O-0009 - Phase I study of the investigational anti-guanylyl cyclase C (gcc) antibody-drug conjugate (adc) MLN0264 in adult patients with advanced gastrointes...
|Date||27 June 2014|
|Event||World GI 2014|
|Session||Presentation of selected abstracts|
|Topics|| Drug Development
|Citation||Annals of Oncology (2014) 25 (suppl_2): ii105-ii117. 10.1093/annonc/mdu193|
J.E. Faris1, C. Cruz2, K. Almhanna3, W. Messersmith4, J. Rodon2, D.P. Ryan5, J.A. Jung6, A. Fasanmade6, T. Wyant6, T. Kalebic6
GCC has been found to be expressed in approximately 95% of primary and metastatic colorectal cancers (CRCs), and a subset of gastric and pancreatic cancers. MLN0264 is an investigational ADC comprising a fully human antibody selectively targeting GCC linked to monomethyl auristatin E (MMAE) through a protease-cleavable linker (MMAE and linker technology licensed from Seattle Genetics). This first-in-human study has been designed to investigate the safety, MTD, pharmacokinetics, and preliminary antitumor activity of MLN0264 (NCT01577758).
Patients received MLN0264 via a 30-minute IV infusion on day 1 of 21-day cycles. Dose escalation proceeded using a Bayesian continual reassessment method in patients with various gastrointestinal malignancies, including gastric and pancreatic cancer. An expansion cohort at the MTD evaluated patients with metastatic CRC, including ≥6 with high GCC expression. AEs were assessed per NCI-CTCAE v4.03. Blood samples for pharmacokinetic assessment were collected. Responses were assessed per RECIST v1.1.
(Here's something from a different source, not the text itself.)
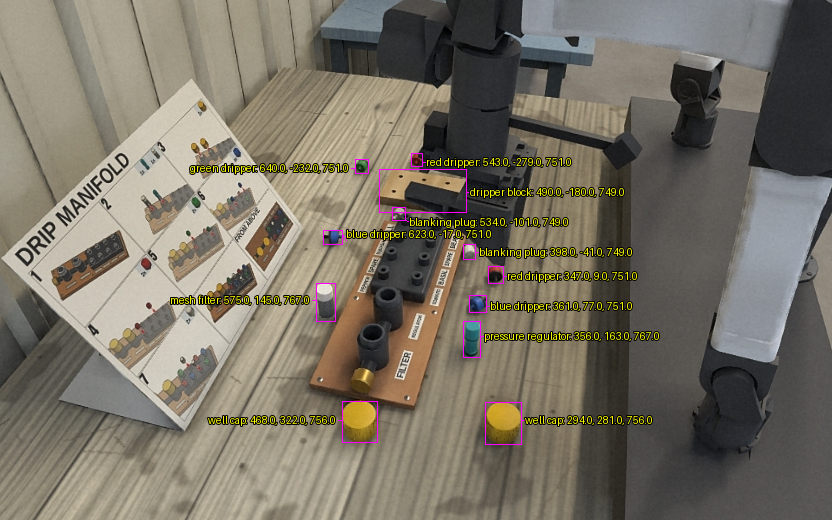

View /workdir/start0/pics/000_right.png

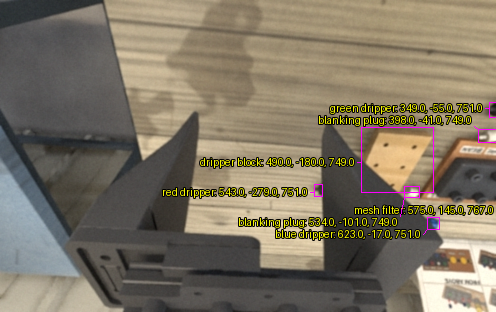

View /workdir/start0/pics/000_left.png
At data cut-off (January 17, 2014), 41 evaluable patients had received MLN0264, 19 during dose-escalation (0.3–2.4 mg/kg) and 25 in the expansion cohort (which includes 3 from 1.8 mg/kg dose-escalation cohort). Median age was 60 years (30-78); 27 were male and 14 female. Median number of prior lines of therapy was 5.5 (2–11); 93% had ≥3 prior lines. Patients on this study received a median of 2 treatment cycles of MLN0264 (1–12), with 22% receiving ≥4 cycles; 4 remain on treatment. Four patients had DLTs of grade 4 neutropenia. One patient treated at 1.8 mg/kg (MTD) experienced grade 4 neutropenia with fever. Three out of four patients who experienced DLTs have been treated at doses above the MTD. Two patients dosed at 2.1 mg/kg experienced DLTs of grade 4 neutropenia, one of which experienced also grade 3 QTc prolongation. One patient dosed at 2.4 mg/kg experienced grade 4 neutropenia. Per protocol, all DLTs required discontinuation, and resolved following treatment discontinuation. The MTD was determined to be 1.8 mg/kg. Among all 41 patients, when all doses were considered, 90% reported ≥1 AE of any grade, including fatigue (41%), nausea (41%), decreased appetite (39%), and diarrhea (34%). Grade ≥3 AEs were reported in 54% of patients, which included neutropenia (20%), hypokalemia (10%), diarrhea (7%), and anemia (7%). Serious AEs were reported in 15/41 (37%) patients. Study treatment discontinuations due to AEs were reported in 4/41 (10%) patients. MLN0264 was detectable in all patients in a dose-dependent manner. ADC was detectable in serum at the pre-infusion time of the next cycle (day 21) for patients dosed at ≥1.2 mg/kg. MMAE was detectable in a dose-dependent manner; peak concentration occurred approximately 2–3 days after each infusion. Objective response (PR) was seen in one patient with gastric carcinoma (1.8 mg/kg). Stable disease was seen in 16 patients, which lasted for ≥4 cycles in 4 patients, including 12 cycles in a patient with pancreatic cancer.
MLN0264 has shown a manageable safety profile in patients with advanced gastrointestinal malignancies receiving 1.8 mg/kg every 3 weeks (MTD). Preliminary data suggest antitumor activity in this population. Further investigation is planned.